Le infrazioni devono essere proporzionate all’infrazione commessa, come è espressamente richiesto dall’art. 2106 c.c. (secondo il quale le sanzioni disciplinari devono essere comminate “secondo la gravità dell'infrazione”) e devono essere applicate secondo un principio di gradualità (il fatto, se ripetutosi, verrà sanzionato in modo progressivo con sanzioni sempre più pesanti).
IMPUGNAZIONE DEL PROVVEDIMENTO DISCIPLINARE
Una volta irrogata la sanzione il dipendente ha 2 possibilità, di carattere alternativo:
1) richiedere l’attivazione della procedura conciliativo-arbitrale prevista dall’art.7 Legge 300/70;
2) adire direttamente l’Autorità Giudiziaria.
- Procedura conciliativa avanti alla Ispettorato Territoriale del Lavoro
Il dipendente (anche per mezzo dell’organizzazione sindacale cui sia iscritto o conferisca mandato), entro il termine tassativo di 20 gg. dalla comunicazione del provvedimento disciplinare (cioè dal giorno successivo a quello in cui è stato portato a conoscenza dell’irrogazione del provvedimento), ha la facoltà di richiedere la costituzione all’Ispettorato Territoriale del Lavoro, di un Collegio di conciliazione ed arbitrato composto da un rappresentante per la parte sindacale e da uno per quella datoriale e da un terzo membro scelto di comune accordo o, in difetto di accordo, nominato dal Direttore dell’ITL.
L’attivazione della procedura di conciliazione comporta la sospensione della sanzione disciplinare.
La sospensione ha decorrenza dal momento in cui il datore ha avuto legale notizia del ricorso del lavoratore alla Direzione (pervenendogli da quest’ultima l’invito di designare il suo arbitro) ed opera fino alla pronuncia del lodo da parte del Collegio.
Una volta presentata dal dipendente la richiesta di attivazione della procedura di conciliazione, il datore ha l’onere di nominare, entro 10 gg. dall’invito rivoltogli dall’ITL, un proprio rappresentante in seno al Collegio di conciliazione.

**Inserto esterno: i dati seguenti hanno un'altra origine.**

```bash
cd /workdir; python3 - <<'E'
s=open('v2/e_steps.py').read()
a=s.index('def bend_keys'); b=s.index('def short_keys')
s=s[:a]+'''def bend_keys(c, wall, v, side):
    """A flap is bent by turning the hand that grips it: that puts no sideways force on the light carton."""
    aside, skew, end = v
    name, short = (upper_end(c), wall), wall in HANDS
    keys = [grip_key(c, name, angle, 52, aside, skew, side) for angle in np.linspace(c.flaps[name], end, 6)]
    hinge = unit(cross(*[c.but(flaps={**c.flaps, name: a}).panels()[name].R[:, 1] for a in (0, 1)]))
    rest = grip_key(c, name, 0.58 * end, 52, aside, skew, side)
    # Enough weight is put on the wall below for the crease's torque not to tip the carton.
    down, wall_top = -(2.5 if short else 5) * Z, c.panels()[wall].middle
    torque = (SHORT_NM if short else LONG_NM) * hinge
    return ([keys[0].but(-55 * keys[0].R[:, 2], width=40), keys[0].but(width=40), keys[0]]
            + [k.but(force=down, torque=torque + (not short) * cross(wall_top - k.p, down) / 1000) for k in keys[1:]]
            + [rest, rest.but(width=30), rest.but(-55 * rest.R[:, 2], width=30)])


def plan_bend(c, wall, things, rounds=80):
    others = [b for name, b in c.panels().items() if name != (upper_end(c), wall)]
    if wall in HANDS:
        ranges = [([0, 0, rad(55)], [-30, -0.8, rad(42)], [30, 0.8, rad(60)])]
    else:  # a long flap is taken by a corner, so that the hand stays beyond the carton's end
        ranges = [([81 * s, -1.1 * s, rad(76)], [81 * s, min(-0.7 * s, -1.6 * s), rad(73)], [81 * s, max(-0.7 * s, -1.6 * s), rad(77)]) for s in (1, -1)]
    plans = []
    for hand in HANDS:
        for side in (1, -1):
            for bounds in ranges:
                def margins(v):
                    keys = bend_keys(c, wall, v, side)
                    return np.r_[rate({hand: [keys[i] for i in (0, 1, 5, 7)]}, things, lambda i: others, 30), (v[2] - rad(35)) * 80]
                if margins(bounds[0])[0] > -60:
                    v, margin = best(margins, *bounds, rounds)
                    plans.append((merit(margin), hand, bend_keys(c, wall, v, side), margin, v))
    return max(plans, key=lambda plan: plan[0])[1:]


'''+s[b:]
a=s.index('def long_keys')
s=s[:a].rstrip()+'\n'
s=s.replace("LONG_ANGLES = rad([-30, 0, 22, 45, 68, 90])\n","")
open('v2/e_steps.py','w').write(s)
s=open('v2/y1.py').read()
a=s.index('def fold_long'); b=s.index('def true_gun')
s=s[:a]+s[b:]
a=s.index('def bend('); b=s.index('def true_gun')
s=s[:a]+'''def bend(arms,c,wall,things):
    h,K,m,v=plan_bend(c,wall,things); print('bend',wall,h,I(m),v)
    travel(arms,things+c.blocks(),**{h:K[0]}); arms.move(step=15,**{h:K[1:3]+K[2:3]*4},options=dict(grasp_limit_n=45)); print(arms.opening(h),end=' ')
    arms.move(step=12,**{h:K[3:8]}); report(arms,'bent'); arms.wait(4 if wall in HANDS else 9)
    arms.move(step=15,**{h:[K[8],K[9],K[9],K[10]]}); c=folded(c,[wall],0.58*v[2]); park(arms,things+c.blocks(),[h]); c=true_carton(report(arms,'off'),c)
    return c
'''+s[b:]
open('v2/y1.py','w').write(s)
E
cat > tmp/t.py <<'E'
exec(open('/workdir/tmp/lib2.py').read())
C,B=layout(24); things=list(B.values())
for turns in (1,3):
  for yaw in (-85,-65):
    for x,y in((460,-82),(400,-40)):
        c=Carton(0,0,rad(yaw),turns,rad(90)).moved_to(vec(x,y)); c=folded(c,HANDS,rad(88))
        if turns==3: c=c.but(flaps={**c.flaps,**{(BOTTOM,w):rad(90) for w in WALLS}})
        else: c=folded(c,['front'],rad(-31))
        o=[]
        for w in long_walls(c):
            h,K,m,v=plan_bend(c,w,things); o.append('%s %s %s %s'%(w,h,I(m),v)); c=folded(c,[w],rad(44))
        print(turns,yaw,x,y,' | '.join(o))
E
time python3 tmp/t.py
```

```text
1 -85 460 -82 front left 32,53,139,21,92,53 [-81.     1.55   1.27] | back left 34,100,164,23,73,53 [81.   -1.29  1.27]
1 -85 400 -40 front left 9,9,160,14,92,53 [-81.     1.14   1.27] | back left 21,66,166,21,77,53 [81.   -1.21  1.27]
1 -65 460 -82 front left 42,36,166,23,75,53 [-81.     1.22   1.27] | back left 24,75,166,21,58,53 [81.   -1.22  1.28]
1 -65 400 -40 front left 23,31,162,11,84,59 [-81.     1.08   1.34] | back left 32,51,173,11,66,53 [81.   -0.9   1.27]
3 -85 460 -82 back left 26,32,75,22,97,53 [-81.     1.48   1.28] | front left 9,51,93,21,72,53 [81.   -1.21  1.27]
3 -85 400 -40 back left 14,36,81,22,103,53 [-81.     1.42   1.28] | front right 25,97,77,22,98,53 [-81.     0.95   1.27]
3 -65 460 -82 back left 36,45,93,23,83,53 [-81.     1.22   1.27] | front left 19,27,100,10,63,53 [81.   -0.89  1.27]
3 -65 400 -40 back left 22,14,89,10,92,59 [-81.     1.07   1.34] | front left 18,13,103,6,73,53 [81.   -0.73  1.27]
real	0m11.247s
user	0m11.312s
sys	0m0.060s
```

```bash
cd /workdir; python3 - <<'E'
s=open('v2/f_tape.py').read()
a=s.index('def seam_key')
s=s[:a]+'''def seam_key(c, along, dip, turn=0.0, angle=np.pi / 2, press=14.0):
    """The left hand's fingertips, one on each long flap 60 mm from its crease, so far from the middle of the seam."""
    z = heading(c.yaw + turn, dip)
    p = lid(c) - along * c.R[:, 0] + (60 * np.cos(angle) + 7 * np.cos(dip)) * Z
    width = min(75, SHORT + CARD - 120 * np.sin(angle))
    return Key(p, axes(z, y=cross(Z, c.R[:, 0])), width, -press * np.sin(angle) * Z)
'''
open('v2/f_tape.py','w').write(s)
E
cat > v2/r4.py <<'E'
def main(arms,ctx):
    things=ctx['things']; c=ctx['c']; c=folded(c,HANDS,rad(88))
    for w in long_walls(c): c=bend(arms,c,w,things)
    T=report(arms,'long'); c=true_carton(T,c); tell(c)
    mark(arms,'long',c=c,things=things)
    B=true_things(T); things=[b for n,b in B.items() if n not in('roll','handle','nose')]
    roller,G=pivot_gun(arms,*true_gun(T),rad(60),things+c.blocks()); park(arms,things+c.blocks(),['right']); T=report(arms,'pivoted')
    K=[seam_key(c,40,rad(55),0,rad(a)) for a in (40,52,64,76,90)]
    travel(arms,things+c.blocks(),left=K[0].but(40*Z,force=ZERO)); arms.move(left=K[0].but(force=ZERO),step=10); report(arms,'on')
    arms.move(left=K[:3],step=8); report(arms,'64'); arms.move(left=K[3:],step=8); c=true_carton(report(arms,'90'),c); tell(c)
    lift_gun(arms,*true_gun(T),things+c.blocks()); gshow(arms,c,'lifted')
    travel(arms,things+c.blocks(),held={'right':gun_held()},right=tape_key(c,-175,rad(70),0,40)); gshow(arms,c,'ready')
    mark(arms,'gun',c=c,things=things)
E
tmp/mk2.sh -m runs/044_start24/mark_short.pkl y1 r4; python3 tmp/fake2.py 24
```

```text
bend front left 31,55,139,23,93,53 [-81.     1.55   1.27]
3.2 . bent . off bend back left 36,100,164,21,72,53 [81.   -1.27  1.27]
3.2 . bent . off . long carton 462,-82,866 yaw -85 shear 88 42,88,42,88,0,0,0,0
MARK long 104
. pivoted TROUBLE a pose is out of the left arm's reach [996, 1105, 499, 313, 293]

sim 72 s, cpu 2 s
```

Se il datore non provvede a nominare il proprio rappresentante entro il termine suddetto, la sanzione disciplinare resta priva di qualsiasi effetto.
Quando non voglia rimettersi al giudizio del Collegio, il datore, in alternativa alla nomina del rappresentante nel Collegio di conciliazione, ha la possibilità di ricorrere al giudice ordinario: in questo caso però l’azione giudiziaria dovrà essere proposta a pena di decadenza entro i 10 gg. successivi a quello in cui il datore ha ricevuto l’invito dell’ITL a nominare il proprio rappresentante in sede al Collegio (cioè entro lo stesso termine entro il quale dovrebbe essere nominato il rappresentante dell’azienda).
- Ricorso diretto all'Autorità Giudiziaria
In alternativa all’attivazione della procedura conciliativa il dipendente può scegliere di ricorrere direttamente all’Autorità Giudiziaria.
Secondo la giurisprudenza l’azione giudiziaria è proponibile fino a quando non si sia perfezionato il patto compromissorio con la designazione degli arbitri: dopo questo momento la scelta della procedura conciliativa preclude la possibilità di ricorrere al giudice ordinario, dovendo il lavoratore aspettare la decisione assunta dal collegio arbitrale.
Se però gli arbitri non riescono a raggiungere un lodo sulla questione, risorge il diritto di ricorrere all’autorità giudiziaria.